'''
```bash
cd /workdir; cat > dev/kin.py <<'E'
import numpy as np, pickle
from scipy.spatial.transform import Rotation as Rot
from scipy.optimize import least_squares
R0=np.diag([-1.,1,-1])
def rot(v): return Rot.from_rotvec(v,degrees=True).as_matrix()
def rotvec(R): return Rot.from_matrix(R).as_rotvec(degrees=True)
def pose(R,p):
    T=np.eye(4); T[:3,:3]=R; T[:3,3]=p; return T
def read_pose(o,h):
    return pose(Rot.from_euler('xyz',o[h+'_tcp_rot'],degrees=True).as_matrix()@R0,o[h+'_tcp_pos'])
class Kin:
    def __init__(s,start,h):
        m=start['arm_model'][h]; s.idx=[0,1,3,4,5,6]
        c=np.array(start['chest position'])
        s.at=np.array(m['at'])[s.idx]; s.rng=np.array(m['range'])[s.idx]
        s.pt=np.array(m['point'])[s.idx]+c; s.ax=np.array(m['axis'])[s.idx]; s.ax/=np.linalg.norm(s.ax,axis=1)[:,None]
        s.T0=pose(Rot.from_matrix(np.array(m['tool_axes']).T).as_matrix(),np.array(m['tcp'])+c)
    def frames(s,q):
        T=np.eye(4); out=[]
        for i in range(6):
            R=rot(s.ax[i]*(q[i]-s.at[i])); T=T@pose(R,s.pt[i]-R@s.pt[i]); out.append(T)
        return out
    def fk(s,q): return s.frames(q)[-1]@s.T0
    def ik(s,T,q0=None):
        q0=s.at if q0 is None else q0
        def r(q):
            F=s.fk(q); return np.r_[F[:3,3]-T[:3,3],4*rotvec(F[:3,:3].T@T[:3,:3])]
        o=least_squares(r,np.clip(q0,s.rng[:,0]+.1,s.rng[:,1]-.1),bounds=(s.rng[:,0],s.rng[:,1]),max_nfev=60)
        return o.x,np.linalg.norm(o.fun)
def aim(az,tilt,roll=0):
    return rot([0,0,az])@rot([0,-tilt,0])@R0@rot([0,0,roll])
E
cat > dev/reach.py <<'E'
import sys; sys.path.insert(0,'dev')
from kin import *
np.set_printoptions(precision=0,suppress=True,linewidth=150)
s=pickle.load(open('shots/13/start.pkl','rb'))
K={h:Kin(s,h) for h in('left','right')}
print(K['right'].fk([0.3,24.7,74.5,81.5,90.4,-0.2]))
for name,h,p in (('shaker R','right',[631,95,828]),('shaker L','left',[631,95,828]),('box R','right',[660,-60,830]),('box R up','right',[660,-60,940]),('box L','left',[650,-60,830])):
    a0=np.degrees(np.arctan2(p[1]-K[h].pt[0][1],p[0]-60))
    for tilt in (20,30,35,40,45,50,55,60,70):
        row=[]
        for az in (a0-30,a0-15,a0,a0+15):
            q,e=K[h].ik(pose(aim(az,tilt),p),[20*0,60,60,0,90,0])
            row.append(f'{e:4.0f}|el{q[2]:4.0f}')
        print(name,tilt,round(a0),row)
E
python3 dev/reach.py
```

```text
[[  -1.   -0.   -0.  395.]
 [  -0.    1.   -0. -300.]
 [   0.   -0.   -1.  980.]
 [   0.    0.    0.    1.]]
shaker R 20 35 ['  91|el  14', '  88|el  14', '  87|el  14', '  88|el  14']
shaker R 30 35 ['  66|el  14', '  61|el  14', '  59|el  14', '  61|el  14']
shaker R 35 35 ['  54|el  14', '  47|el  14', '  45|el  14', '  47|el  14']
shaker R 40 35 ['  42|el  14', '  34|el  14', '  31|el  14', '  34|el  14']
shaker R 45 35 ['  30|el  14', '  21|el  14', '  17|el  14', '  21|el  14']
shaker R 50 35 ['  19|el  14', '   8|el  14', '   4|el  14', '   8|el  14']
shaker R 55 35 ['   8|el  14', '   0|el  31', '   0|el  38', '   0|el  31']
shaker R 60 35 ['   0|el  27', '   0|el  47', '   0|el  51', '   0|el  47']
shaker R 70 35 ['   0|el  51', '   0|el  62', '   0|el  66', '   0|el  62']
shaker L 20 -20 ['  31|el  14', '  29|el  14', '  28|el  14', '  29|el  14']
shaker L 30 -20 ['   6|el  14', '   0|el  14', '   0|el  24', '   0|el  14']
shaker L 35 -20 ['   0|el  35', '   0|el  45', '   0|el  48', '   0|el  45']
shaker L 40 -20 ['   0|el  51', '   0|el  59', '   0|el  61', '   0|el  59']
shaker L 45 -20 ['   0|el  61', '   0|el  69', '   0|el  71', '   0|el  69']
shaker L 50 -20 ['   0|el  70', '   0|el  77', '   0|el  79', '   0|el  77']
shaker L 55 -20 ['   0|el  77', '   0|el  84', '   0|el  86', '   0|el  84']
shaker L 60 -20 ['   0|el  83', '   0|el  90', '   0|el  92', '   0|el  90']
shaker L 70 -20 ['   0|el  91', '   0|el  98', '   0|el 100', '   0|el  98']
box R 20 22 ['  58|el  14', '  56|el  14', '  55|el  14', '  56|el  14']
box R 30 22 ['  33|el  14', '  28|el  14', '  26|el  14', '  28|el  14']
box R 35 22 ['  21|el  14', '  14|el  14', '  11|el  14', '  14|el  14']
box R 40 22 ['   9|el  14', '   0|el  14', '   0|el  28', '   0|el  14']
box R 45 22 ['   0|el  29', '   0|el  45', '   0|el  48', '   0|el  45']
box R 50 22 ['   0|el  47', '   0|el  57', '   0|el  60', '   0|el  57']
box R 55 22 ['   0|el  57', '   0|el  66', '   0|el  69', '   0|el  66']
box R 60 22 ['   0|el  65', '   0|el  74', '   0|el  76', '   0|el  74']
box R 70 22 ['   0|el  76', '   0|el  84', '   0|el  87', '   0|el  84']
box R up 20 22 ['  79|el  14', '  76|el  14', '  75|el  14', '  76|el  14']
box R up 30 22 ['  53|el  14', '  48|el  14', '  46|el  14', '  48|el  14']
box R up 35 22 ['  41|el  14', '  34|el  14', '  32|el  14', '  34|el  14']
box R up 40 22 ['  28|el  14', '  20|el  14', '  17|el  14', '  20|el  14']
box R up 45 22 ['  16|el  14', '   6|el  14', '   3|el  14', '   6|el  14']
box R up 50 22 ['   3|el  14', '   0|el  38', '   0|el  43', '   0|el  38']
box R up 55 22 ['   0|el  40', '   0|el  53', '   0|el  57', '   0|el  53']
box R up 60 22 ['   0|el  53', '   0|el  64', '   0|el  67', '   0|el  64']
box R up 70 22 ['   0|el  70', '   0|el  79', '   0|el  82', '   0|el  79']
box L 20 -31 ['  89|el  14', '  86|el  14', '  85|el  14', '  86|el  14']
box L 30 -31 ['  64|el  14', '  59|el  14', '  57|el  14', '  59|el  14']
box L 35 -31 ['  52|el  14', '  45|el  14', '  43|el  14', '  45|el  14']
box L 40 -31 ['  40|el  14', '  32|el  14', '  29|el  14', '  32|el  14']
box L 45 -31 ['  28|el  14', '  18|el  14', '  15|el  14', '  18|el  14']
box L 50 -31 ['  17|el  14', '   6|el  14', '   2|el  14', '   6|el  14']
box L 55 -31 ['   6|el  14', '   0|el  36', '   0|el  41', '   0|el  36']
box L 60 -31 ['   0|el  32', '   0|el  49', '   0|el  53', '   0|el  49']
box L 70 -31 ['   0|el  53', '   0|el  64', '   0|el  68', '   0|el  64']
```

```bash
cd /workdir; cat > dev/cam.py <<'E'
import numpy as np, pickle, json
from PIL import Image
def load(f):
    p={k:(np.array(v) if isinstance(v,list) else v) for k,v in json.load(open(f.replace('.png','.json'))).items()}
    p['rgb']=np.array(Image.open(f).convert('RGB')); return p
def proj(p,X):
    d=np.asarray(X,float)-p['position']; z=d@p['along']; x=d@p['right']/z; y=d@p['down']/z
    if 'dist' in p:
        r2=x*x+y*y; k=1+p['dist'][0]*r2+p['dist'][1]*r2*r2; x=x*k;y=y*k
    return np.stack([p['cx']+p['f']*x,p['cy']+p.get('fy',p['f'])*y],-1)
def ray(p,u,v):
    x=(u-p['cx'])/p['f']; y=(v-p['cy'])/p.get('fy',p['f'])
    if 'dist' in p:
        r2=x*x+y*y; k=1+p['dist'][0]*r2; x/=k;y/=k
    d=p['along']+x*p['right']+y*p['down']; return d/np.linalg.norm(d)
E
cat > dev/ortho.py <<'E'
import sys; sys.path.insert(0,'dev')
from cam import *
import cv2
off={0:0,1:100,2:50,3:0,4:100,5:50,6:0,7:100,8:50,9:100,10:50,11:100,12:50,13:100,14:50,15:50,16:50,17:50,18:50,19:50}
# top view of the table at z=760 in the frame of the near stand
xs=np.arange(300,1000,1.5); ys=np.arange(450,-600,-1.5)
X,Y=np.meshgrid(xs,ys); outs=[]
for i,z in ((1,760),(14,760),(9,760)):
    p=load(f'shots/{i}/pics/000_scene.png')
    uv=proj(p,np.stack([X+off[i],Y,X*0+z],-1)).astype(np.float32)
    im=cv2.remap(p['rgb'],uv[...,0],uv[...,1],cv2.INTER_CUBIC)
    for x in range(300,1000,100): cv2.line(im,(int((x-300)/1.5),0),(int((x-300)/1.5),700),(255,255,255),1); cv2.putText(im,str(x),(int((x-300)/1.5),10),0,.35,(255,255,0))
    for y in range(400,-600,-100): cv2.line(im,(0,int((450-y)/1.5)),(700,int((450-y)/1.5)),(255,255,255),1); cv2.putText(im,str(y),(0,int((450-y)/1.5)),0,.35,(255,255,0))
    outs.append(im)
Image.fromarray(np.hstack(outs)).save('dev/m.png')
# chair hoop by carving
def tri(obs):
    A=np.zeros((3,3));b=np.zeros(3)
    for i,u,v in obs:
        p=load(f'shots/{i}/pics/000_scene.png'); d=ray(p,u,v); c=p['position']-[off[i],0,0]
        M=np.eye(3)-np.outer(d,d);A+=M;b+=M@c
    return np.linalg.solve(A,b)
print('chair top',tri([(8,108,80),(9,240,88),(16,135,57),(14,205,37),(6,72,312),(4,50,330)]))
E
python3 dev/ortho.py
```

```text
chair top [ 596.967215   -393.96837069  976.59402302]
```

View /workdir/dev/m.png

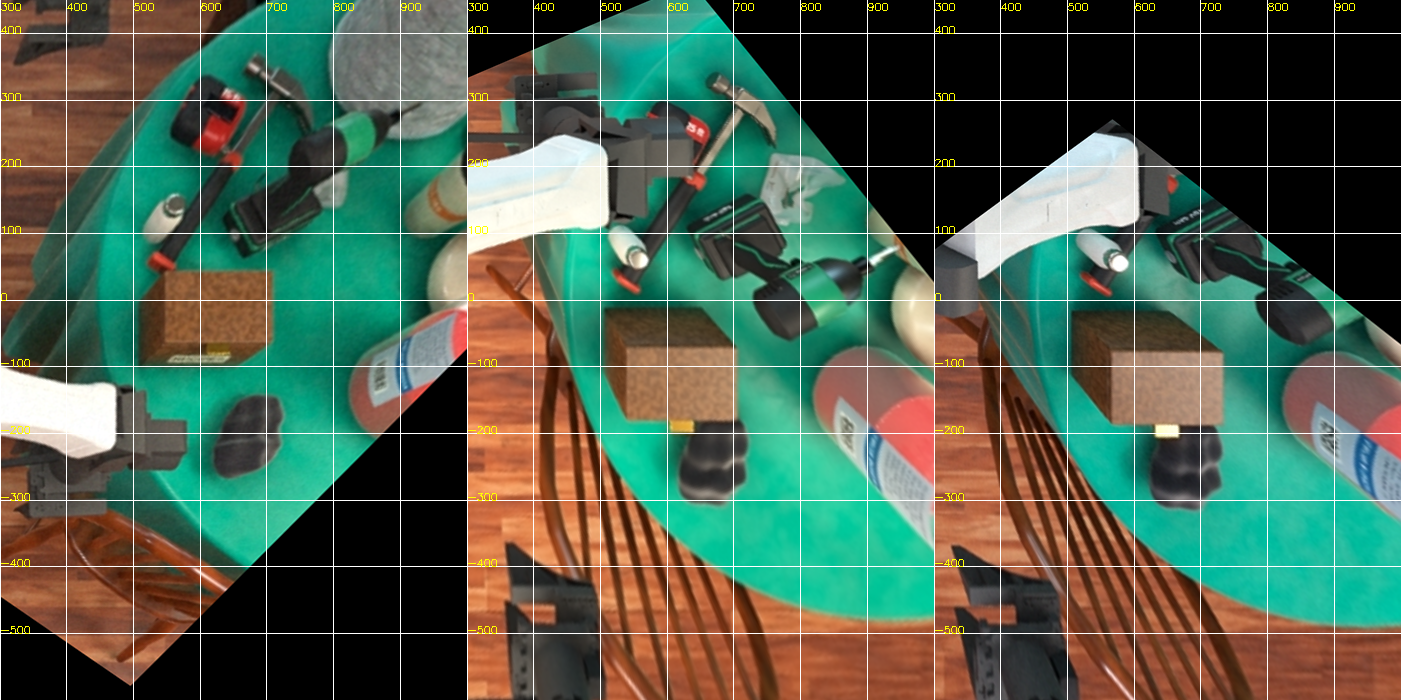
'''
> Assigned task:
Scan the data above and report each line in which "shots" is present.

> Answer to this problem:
s=pickle.load(open('shots/13/start.pkl','rb'))
    p=load(f'shots/{i}/pics/000_scene.png')
        p=load(f'shots/{i}/pics/000_scene.png'); d=ray(p,u,v); c=p['position']-[off[i],0,0]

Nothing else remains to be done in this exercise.